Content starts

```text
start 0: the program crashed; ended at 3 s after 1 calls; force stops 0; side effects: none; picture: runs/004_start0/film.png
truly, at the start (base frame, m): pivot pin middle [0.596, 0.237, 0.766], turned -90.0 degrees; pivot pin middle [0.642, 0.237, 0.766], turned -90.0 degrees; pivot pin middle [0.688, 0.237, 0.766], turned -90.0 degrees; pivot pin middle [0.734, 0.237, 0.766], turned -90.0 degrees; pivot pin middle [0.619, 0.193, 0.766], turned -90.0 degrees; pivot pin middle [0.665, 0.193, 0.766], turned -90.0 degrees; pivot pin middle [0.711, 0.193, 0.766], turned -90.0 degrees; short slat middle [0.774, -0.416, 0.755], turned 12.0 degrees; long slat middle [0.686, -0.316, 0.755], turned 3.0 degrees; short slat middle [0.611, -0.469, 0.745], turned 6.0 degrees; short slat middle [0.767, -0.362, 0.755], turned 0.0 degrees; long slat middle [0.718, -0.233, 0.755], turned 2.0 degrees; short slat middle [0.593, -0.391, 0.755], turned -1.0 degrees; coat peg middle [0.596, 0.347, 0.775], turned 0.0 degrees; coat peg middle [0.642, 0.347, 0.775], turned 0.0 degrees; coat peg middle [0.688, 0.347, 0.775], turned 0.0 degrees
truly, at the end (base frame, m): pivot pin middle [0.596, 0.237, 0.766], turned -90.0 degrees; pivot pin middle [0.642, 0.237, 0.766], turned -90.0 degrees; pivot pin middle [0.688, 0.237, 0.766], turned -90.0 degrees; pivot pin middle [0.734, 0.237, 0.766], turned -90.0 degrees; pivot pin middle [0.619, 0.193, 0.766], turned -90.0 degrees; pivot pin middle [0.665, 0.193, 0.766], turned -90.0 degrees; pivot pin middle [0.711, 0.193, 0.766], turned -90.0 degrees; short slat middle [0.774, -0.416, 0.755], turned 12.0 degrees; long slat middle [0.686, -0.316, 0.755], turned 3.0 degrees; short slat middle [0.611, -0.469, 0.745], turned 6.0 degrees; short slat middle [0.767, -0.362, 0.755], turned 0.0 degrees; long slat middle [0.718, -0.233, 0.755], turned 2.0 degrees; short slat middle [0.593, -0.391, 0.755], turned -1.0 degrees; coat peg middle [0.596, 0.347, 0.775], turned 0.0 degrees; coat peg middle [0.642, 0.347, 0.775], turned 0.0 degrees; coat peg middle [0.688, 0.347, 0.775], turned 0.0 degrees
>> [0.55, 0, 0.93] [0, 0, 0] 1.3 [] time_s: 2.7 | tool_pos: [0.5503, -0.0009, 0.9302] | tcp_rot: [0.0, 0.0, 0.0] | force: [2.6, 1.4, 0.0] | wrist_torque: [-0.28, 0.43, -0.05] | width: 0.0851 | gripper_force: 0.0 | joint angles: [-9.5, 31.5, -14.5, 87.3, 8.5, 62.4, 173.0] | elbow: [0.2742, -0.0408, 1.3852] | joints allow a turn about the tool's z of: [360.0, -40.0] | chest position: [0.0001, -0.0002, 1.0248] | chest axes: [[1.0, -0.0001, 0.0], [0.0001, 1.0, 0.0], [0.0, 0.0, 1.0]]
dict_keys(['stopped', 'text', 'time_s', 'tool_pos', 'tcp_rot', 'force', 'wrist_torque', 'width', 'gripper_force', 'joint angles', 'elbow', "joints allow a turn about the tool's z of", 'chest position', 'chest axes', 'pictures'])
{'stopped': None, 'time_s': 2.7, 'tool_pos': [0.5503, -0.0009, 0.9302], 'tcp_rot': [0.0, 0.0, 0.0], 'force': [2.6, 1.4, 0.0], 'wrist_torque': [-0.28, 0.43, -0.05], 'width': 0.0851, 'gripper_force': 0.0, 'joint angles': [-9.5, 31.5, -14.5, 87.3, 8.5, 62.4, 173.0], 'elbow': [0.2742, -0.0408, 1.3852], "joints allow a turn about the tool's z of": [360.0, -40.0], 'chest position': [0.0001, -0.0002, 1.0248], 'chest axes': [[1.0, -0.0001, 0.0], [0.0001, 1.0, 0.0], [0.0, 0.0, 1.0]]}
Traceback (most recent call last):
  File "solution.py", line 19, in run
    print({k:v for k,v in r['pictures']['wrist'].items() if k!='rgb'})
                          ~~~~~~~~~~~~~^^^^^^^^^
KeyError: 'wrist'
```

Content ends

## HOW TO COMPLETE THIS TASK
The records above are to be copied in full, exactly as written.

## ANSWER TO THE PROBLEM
```text
start 0: the program crashed; ended at 3 s after 1 calls; force stops 0; side effects: none; picture: runs/004_start0/film.png
truly, at the start (base frame, m): pivot pin middle [0.596, 0.237, 0.766], turned -90.0 degrees; pivot pin middle [0.642, 0.237, 0.766], turned -90.0 degrees; pivot pin middle [0.688, 0.237, 0.766], turned -90.0 degrees; pivot pin middle [0.734, 0.237, 0.766], turned -90.0 degrees; pivot pin middle [0.619, 0.193, 0.766], turned -90.0 degrees; pivot pin middle [0.665, 0.193, 0.766], turned -90.0 degrees; pivot pin middle [0.711, 0.193, 0.766], turned -90.0 degrees; short slat middle [0.774, -0.416, 0.755], turned 12.0 degrees; long slat middle [0.686, -0.316, 0.755], turned 3.0 degrees; short slat middle [0.611, -0.469, 0.745], turned 6.0 degrees; short slat middle [0.767, -0.362, 0.755], turned 0.0 degrees; long slat middle [0.718, -0.233, 0.755], turned 2.0 degrees; short slat middle [0.593, -0.391, 0.755], turned -1.0 degrees; coat peg middle [0.596, 0.347, 0.775], turned 0.0 degrees; coat peg middle [0.642, 0.347, 0.775], turned 0.0 degrees; coat peg middle [0.688, 0.347, 0.775], turned 0.0 degrees
truly, at the end (base frame, m): pivot pin middle [0.596, 0.237, 0.766], turned -90.0 degrees; pivot pin middle [0.642, 0.237, 0.766], turned -90.0 degrees; pivot pin middle [0.688, 0.237, 0.766], turned -90.0 degrees; pivot pin middle [0.734, 0.237, 0.766], turned -90.0 degrees; pivot pin middle [0.619, 0.193, 0.766], turned -90.0 degrees; pivot pin middle [0.665, 0.193, 0.766], turned -90.0 degrees; pivot pin middle [0.711, 0.193, 0.766], turned -90.0 degrees; short slat middle [0.774, -0.416, 0.755], turned 12.0 degrees; long slat middle [0.686, -0.316, 0.755], turned 3.0 degrees; short slat middle [0.611, -0.469, 0.745], turned 6.0 degrees; short slat middle [0.767, -0.362, 0.755], turned 0.0 degrees; long slat middle [0.718, -0.233, 0.755], turned 2.0 degrees; short slat middle [0.593, -0.391, 0.755], turned -1.0 degrees; coat peg middle [0.596, 0.347, 0.775], turned 0.0 degrees; coat peg middle [0.642, 0.347, 0.775], turned 0.0 degrees; coat peg middle [0.688, 0.347, 0.775], turned 0.0 degrees
>> [0.55, 0, 0.93] [0, 0, 0] 1.3 [] time_s: 2.7 | tool_pos: [0.5503, -0.0009, 0.9302] | tcp_rot: [0.0, 0.0, 0.0] | force: [2.6, 1.4, 0.0] | wrist_torque: [-0.28, 0.43, -0.05] | width: 0.0851 | gripper_force: 0.0 | joint angles: [-9.5, 31.5, -14.5, 87.3, 8.5, 62.4, 173.0] | elbow: [0.2742, -0.0408, 1.3852] | joints allow a turn about the tool's z of: [360.0, -40.0] | chest position: [0.0001, -0.0002, 1.0248] | chest axes: [[1.0, -0.0001, 0.0], [0.0001, 1.0, 0.0], [0.0, 0.0, 1.0]]
dict_keys(['stopped', 'text', 'time_s', 'tool_pos', 'tcp_rot', 'force', 'wrist_torque', 'width', 'gripper_force', 'joint angles', 'elbow', "joints allow a turn about the tool's z of", 'chest position', 'chest axes', 'pictures'])
{'stopped': None, 'time_s': 2.7, 'tool_pos': [0.5503, -0.0009, 0.9302], 'tcp_rot': [0.0, 0.0, 0.0], 'force': [2.6, 1.4, 0.0], 'wrist_torque': [-0.28, 0.43, -0.05], 'width': 0.0851, 'gripper_force': 0.0, 'joint angles': [-9.5, 31.5, -14.5, 87.3, 8.5, 62.4, 173.0], 'elbow': [0.2742, -0.0408, 1.3852], "joints allow a turn about the tool's z of": [360.0, -40.0], 'chest position': [0.0001, -0.0002, 1.0248], 'chest axes': [[1.0, -0.0001, 0.0], [0.0001, 1.0, 0.0], [0.0, 0.0, 1.0]]}
Traceback (most recent call last):
  File "solution.py", line 19, in run
    print({k:v for k,v in r['pictures']['wrist'].items() if k!='rgb'})
                          ~~~~~~~~~~~~~^^^^^^^^^
KeyError: 'wrist'
```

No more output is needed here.